Another senior official said 'the deal is on, barring a last-minute hitch'.

The oil and gas major at present has only one 'special purpose vehicle (SPV)', ONGC Videsh, for its overseas operations.

The company had to stop oil exploration at Champang in Nagaland's Wokha district in April 1994, following threats from militants and disputes over land. It had extracted 17.05 million metric tonnes of oil from 11 wells in Nagaland and paid Rs 33.5 crore as royalty to the state government before the operations came to a halt.

Landowners accused the oil major of duping them by backing out of its social commitments, including projects like hospitals, educational institutions and marketing centres.

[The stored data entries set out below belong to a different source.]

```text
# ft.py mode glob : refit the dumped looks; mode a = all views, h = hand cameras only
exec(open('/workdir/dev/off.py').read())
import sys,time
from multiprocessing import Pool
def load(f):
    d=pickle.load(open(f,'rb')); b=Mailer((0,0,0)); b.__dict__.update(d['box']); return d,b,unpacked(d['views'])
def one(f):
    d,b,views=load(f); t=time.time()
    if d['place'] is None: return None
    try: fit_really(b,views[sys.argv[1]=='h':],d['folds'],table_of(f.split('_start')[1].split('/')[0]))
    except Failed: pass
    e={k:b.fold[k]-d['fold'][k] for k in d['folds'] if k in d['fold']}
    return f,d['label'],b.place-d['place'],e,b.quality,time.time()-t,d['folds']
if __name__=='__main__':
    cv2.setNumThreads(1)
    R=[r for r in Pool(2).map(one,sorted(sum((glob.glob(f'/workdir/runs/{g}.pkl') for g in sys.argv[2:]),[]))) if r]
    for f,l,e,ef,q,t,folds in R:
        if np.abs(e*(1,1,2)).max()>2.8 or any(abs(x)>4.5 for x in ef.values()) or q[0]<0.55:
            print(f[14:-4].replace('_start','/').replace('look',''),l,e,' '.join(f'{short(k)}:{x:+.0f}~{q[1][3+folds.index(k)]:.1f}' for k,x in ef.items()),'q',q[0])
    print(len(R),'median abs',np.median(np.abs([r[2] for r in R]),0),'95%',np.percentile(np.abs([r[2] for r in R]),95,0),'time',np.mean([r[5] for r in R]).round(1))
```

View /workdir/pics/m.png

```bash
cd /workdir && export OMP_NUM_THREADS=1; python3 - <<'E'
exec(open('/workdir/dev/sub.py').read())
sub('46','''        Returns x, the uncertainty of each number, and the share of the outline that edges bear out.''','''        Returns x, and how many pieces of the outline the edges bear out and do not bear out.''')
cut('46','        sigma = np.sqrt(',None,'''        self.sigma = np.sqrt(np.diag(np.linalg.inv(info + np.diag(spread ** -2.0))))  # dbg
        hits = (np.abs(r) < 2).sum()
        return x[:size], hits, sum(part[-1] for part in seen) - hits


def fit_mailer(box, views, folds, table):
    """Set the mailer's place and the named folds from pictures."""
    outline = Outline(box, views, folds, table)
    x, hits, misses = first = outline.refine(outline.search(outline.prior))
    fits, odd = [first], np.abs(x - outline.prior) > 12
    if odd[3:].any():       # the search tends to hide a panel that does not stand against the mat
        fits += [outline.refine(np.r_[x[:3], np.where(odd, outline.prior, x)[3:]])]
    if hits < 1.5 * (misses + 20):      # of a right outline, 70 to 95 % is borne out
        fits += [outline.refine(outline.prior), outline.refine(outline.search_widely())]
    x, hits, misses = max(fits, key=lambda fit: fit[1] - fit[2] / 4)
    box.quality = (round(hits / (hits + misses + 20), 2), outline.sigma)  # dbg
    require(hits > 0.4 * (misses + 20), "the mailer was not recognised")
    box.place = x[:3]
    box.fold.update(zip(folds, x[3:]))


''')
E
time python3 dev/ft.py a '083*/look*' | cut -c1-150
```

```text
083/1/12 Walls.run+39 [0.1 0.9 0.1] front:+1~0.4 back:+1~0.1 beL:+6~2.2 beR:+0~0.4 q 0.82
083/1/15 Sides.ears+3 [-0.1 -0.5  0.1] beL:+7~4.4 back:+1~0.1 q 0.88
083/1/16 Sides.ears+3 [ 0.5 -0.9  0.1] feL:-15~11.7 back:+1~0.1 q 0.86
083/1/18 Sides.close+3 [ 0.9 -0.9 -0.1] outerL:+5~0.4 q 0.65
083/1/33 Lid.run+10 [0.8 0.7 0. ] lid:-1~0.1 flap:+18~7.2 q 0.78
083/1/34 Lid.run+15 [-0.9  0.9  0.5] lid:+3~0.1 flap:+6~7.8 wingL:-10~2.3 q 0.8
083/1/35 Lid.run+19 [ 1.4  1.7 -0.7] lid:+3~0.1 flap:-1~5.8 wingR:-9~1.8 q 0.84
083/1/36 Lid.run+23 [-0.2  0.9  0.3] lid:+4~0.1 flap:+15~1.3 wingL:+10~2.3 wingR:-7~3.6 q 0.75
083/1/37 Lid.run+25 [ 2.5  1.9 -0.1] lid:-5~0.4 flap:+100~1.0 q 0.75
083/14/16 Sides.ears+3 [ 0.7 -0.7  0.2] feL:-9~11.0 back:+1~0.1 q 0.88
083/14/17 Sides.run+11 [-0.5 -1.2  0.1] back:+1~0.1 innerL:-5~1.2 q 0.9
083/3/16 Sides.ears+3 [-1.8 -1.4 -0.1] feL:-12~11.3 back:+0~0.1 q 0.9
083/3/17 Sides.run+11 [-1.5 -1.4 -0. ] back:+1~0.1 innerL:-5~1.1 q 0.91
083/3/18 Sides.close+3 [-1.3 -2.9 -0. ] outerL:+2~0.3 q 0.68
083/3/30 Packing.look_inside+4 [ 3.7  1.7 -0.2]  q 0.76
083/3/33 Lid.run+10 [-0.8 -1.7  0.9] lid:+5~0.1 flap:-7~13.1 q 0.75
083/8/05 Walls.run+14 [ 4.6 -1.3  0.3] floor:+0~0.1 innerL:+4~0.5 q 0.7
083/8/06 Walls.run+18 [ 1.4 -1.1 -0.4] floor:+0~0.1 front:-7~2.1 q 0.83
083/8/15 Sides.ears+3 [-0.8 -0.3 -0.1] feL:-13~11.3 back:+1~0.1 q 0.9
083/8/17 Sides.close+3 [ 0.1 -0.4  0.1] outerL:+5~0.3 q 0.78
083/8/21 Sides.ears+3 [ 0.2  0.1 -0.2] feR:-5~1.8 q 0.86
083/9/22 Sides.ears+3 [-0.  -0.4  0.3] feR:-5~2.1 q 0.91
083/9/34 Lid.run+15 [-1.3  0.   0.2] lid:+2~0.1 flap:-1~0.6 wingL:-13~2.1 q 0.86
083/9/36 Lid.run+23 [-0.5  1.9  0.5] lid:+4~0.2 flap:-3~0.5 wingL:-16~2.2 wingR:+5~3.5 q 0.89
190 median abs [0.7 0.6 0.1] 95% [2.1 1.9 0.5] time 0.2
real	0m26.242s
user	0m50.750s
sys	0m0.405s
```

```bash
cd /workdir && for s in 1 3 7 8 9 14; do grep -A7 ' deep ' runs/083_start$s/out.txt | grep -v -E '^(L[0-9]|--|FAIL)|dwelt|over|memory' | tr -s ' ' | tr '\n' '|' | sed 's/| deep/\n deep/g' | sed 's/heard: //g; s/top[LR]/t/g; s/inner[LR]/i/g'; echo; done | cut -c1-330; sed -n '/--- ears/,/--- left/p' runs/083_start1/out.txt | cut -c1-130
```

Before pulling out of the state, the ONGC had projected oil reserves of over 20 million tonnes and recoverable reserves of approximately 6 million tonnes in Champang. It had also identified several prospective oilfields in Chumukedima.

The state government last year settled the land disputes involving villagers by agreeing to pay them 2 per cent of the royalty that it would receive from the ONGC. The government also promised to ensure that the oil major fulfilled its social commitments.

The Lotha Hoho, whose writ runs large in oil-rich Wokha district, subsequently agreed to let the ONGC resume operations in the area. Under the special provisions of the Constitution applicable to Nagaland, land belongs to the people and any agreement involving their territory must have their consent. The Lotha Hoho had initially said it would allow oil exploration by MNCs, but not the ONGC.